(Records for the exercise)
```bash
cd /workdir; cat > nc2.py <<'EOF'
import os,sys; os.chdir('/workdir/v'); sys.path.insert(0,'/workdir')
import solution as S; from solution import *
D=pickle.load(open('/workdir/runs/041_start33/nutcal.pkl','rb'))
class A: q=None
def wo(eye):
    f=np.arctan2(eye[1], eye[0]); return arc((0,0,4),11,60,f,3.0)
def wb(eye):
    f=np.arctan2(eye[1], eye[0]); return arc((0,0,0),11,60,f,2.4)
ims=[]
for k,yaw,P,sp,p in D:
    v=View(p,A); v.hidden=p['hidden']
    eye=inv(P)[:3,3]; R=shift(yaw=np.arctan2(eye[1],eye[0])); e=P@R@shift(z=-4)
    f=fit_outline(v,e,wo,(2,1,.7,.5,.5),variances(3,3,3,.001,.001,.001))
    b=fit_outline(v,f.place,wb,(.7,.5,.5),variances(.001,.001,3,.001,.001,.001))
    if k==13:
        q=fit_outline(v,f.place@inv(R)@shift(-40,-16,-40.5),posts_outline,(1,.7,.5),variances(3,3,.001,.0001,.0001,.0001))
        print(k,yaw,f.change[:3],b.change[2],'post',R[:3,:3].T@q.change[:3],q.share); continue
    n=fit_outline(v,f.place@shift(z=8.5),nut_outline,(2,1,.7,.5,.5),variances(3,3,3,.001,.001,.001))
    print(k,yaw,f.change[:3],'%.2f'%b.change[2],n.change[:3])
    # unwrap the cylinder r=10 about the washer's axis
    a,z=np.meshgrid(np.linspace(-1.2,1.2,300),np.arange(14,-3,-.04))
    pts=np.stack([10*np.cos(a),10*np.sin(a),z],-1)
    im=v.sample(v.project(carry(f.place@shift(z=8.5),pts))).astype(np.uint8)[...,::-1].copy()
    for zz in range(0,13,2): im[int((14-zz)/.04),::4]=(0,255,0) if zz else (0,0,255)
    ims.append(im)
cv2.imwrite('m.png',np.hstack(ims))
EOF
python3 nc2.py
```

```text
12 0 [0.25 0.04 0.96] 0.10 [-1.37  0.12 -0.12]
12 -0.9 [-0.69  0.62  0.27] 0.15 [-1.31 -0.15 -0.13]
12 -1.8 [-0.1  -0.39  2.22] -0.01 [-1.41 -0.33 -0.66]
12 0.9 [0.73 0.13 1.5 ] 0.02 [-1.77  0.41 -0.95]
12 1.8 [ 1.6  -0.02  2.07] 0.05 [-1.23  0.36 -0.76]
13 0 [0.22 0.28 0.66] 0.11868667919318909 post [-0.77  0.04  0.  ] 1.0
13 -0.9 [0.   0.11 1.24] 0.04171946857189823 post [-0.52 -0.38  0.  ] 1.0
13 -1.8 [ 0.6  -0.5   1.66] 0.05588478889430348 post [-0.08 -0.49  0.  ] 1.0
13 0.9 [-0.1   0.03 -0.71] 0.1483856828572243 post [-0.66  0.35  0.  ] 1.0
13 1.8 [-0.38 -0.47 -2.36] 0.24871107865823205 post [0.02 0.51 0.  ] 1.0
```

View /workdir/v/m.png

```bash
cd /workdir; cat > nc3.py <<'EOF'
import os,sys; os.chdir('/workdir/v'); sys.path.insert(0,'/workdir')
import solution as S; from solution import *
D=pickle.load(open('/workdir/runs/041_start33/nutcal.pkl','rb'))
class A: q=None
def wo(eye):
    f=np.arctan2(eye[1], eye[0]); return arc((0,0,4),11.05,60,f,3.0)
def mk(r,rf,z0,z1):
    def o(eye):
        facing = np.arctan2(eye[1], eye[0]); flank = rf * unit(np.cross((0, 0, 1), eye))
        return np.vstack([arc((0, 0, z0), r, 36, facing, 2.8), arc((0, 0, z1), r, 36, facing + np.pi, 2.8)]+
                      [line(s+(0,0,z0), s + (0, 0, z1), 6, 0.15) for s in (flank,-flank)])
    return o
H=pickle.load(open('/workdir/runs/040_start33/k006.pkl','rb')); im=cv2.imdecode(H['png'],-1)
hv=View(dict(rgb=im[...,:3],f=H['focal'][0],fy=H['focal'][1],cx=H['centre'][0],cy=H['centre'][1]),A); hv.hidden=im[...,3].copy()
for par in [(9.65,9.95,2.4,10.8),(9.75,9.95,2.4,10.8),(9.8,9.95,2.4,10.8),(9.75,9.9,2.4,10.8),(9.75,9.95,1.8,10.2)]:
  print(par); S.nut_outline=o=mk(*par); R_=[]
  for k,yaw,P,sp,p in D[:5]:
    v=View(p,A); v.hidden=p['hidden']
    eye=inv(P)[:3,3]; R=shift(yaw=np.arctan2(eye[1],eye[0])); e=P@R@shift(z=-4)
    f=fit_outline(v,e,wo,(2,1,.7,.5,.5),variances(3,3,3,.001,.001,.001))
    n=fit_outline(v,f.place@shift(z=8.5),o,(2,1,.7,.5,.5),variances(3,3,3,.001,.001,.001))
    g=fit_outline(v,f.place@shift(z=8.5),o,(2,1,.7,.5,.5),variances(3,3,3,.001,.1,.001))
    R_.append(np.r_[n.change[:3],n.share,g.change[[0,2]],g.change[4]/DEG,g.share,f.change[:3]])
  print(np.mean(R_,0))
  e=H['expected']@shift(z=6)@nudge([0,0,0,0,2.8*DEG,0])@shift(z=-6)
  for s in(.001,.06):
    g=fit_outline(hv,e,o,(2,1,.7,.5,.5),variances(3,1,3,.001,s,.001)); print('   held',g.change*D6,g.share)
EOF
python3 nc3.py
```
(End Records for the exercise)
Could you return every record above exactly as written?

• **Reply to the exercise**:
```bash
cd /workdir; cat > nc2.py <<'EOF'
import os,sys; os.chdir('/workdir/v'); sys.path.insert(0,'/workdir')
import solution as S; from solution import *
D=pickle.load(open('/workdir/runs/041_start33/nutcal.pkl','rb'))
class A: q=None
def wo(eye):
    f=np.arctan2(eye[1], eye[0]); return arc((0,0,4),11,60,f,3.0)
def wb(eye):
    f=np.arctan2(eye[1], eye[0]); return arc((0,0,0),11,60,f,2.4)
ims=[]
for k,yaw,P,sp,p in D:
    v=View(p,A); v.hidden=p['hidden']
    eye=inv(P)[:3,3]; R=shift(yaw=np.arctan2(eye[1],eye[0])); e=P@R@shift(z=-4)
    f=fit_outline(v,e,wo,(2,1,.7,.5,.5),variances(3,3,3,.001,.001,.001))
    b=fit_outline(v,f.place,wb,(.7,.5,.5),variances(.001,.001,3,.001,.001,.001))
    if k==13:
        q=fit_outline(v,f.place@inv(R)@shift(-40,-16,-40.5),posts_outline,(1,.7,.5),variances(3,3,.001,.0001,.0001,.0001))
        print(k,yaw,f.change[:3],b.change[2],'post',R[:3,:3].T@q.change[:3],q.share); continue
    n=fit_outline(v,f.place@shift(z=8.5),nut_outline,(2,1,.7,.5,.5),variances(3,3,3,.001,.001,.001))
    print(k,yaw,f.change[:3],'%.2f'%b.change[2],n.change[:3])
    # unwrap the cylinder r=10 about the washer's axis
    a,z=np.meshgrid(np.linspace(-1.2,1.2,300),np.arange(14,-3,-.04))
    pts=np.stack([10*np.cos(a),10*np.sin(a),z],-1)
    im=v.sample(v.project(carry(f.place@shift(z=8.5),pts))).astype(np.uint8)[...,::-1].copy()
    for zz in range(0,13,2): im[int((14-zz)/.04),::4]=(0,255,0) if zz else (0,0,255)
    ims.append(im)
cv2.imwrite('m.png',np.hstack(ims))
EOF
python3 nc2.py
```

```text
12 0 [0.25 0.04 0.96] 0.10 [-1.37  0.12 -0.12]
12 -0.9 [-0.69  0.62  0.27] 0.15 [-1.31 -0.15 -0.13]
12 -1.8 [-0.1  -0.39  2.22] -0.01 [-1.41 -0.33 -0.66]
12 0.9 [0.73 0.13 1.5 ] 0.02 [-1.77  0.41 -0.95]
12 1.8 [ 1.6  -0.02  2.07] 0.05 [-1.23  0.36 -0.76]
13 0 [0.22 0.28 0.66] 0.11868667919318909 post [-0.77  0.04  0.  ] 1.0
13 -0.9 [0.   0.11 1.24] 0.04171946857189823 post [-0.52 -0.38  0.  ] 1.0
13 -1.8 [ 0.6  -0.5   1.66] 0.05588478889430348 post [-0.08 -0.49  0.  ] 1.0
13 0.9 [-0.1   0.03 -0.71] 0.1483856828572243 post [-0.66  0.35  0.  ] 1.0
13 1.8 [-0.38 -0.47 -2.36] 0.24871107865823205 post [0.02 0.51 0.  ] 1.0
```

View /workdir/v/m.png

```bash
cd /workdir; cat > nc3.py <<'EOF'
import os,sys; os.chdir('/workdir/v'); sys.path.insert(0,'/workdir')
import solution as S; from solution import *
D=pickle.load(open('/workdir/runs/041_start33/nutcal.pkl','rb'))
class A: q=None
def wo(eye):
    f=np.arctan2(eye[1], eye[0]); return arc((0,0,4),11.05,60,f,3.0)
def mk(r,rf,z0,z1):
    def o(eye):
        facing = np.arctan2(eye[1], eye[0]); flank = rf * unit(np.cross((0, 0, 1), eye))
        return np.vstack([arc((0, 0, z0), r, 36, facing, 2.8), arc((0, 0, z1), r, 36, facing + np.pi, 2.8)]+
                      [line(s+(0,0,z0), s + (0, 0, z1), 6, 0.15) for s in (flank,-flank)])
    return o
H=pickle.load(open('/workdir/runs/040_start33/k006.pkl','rb')); im=cv2.imdecode(H['png'],-1)
hv=View(dict(rgb=im[...,:3],f=H['focal'][0],fy=H['focal'][1],cx=H['centre'][0],cy=H['centre'][1]),A); hv.hidden=im[...,3].copy()
for par in [(9.65,9.95,2.4,10.8),(9.75,9.95,2.4,10.8),(9.8,9.95,2.4,10.8),(9.75,9.9,2.4,10.8),(9.75,9.95,1.8,10.2)]:
  print(par); S.nut_outline=o=mk(*par); R_=[]
  for k,yaw,P,sp,p in D[:5]:
    v=View(p,A); v.hidden=p['hidden']
    eye=inv(P)[:3,3]; R=shift(yaw=np.arctan2(eye[1],eye[0])); e=P@R@shift(z=-4)
    f=fit_outline(v,e,wo,(2,1,.7,.5,.5),variances(3,3,3,.001,.001,.001))
    n=fit_outline(v,f.place@shift(z=8.5),o,(2,1,.7,.5,.5),variances(3,3,3,.001,.001,.001))
    g=fit_outline(v,f.place@shift(z=8.5),o,(2,1,.7,.5,.5),variances(3,3,3,.001,.1,.001))
    R_.append(np.r_[n.change[:3],n.share,g.change[[0,2]],g.change[4]/DEG,g.share,f.change[:3]])
  print(np.mean(R_,0))
  e=H['expected']@shift(z=6)@nudge([0,0,0,0,2.8*DEG,0])@shift(z=-6)
  for s in(.001,.06):
    g=fit_outline(hv,e,o,(2,1,.7,.5,.5),variances(3,1,3,.001,s,.001)); print('   held',g.change*D6,g.share)
EOF
python3 nc3.py
```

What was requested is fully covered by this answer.